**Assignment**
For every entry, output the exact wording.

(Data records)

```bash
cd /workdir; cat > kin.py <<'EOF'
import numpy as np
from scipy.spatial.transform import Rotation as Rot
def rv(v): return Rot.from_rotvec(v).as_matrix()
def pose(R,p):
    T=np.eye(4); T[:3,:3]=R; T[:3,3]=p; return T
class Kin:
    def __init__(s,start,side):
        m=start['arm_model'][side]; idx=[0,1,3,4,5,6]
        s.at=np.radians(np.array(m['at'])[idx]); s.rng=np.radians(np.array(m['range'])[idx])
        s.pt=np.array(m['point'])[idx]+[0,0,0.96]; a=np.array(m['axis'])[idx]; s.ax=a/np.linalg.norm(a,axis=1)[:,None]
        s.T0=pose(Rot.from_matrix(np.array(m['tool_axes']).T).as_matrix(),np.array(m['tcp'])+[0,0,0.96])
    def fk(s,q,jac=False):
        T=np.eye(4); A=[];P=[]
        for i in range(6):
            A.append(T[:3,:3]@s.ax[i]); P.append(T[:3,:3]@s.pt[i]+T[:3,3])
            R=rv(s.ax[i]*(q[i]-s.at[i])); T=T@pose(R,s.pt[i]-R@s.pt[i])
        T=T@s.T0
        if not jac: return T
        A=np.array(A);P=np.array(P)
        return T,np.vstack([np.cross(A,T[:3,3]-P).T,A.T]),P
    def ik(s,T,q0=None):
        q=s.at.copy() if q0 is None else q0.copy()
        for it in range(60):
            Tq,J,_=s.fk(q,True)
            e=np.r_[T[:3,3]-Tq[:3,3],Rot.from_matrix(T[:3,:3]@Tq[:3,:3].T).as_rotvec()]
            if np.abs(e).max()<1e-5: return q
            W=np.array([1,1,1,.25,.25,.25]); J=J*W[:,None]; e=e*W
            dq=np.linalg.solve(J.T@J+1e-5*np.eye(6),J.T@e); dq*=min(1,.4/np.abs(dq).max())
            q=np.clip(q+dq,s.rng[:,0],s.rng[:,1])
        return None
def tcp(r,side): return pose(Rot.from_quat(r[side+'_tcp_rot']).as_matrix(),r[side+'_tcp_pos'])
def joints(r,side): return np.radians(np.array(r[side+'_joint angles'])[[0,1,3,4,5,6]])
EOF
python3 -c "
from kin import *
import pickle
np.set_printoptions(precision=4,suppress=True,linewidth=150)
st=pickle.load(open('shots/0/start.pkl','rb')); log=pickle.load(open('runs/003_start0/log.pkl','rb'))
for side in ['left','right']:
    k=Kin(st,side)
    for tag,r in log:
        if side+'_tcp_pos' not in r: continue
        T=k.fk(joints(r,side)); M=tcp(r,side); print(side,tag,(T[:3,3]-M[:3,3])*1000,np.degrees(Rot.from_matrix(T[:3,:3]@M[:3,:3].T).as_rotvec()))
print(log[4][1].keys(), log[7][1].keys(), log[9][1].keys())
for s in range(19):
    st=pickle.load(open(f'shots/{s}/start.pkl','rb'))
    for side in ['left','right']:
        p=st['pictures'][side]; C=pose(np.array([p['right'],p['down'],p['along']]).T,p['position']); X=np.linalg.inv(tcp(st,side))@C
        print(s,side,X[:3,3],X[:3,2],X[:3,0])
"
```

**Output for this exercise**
```bash
cd /workdir; cat > kin.py <<'EOF'
import numpy as np
from scipy.spatial.transform import Rotation as Rot
def rv(v): return Rot.from_rotvec(v).as_matrix()
def pose(R,p):
    T=np.eye(4); T[:3,:3]=R; T[:3,3]=p; return T
class Kin:
    def __init__(s,start,side):
        m=start['arm_model'][side]; idx=[0,1,3,4,5,6]
        s.at=np.radians(np.array(m['at'])[idx]); s.rng=np.radians(np.array(m['range'])[idx])
        s.pt=np.array(m['point'])[idx]+[0,0,0.96]; a=np.array(m['axis'])[idx]; s.ax=a/np.linalg.norm(a,axis=1)[:,None]
        s.T0=pose(Rot.from_matrix(np.array(m['tool_axes']).T).as_matrix(),np.array(m['tcp'])+[0,0,0.96])
    def fk(s,q,jac=False):
        T=np.eye(4); A=[];P=[]
        for i in range(6):
            A.append(T[:3,:3]@s.ax[i]); P.append(T[:3,:3]@s.pt[i]+T[:3,3])
            R=rv(s.ax[i]*(q[i]-s.at[i])); T=T@pose(R,s.pt[i]-R@s.pt[i])
        T=T@s.T0
        if not jac: return T
        A=np.array(A);P=np.array(P)
        return T,np.vstack([np.cross(A,T[:3,3]-P).T,A.T]),P
    def ik(s,T,q0=None):
        q=s.at.copy() if q0 is None else q0.copy()
        for it in range(60):
            Tq,J,_=s.fk(q,True)
            e=np.r_[T[:3,3]-Tq[:3,3],Rot.from_matrix(T[:3,:3]@Tq[:3,:3].T).as_rotvec()]
            if np.abs(e).max()<1e-5: return q
            W=np.array([1,1,1,.25,.25,.25]); J=J*W[:,None]; e=e*W
            dq=np.linalg.solve(J.T@J+1e-5*np.eye(6),J.T@e); dq*=min(1,.4/np.abs(dq).max())
            q=np.clip(q+dq,s.rng[:,0],s.rng[:,1])
        return None
def tcp(r,side): return pose(Rot.from_quat(r[side+'_tcp_rot']).as_matrix(),r[side+'_tcp_pos'])
def joints(r,side): return np.radians(np.array(r[side+'_joint angles'])[[0,1,3,4,5,6]])
EOF
python3 -c "
from kin import *
import pickle
np.set_printoptions(precision=4,suppress=True,linewidth=150)
st=pickle.load(open('shots/0/start.pkl','rb')); log=pickle.load(open('runs/003_start0/log.pkl','rb'))
for side in ['left','right']:
    k=Kin(st,side)
    for tag,r in log:
        if side+'_tcp_pos' not in r: continue
        T=k.fk(joints(r,side)); M=tcp(r,side); print(side,tag,(T[:3,3]-M[:3,3])*1000,np.degrees(Rot.from_matrix(T[:3,:3]@M[:3,:3].T).as_rotvec()))
print(log[4][1].keys(), log[7][1].keys(), log[9][1].keys())
for s in range(19):
    st=pickle.load(open(f'shots/{s}/start.pkl','rb'))
    for side in ['left','right']:
        p=st['pictures'][side]; C=pose(np.array([p['right'],p['down'],p['along']]).T,p['position']); X=np.linalg.inv(tcp(st,side))@C
        print(s,side,X[:3,3],X[:3,2],X[:3,0])
"
```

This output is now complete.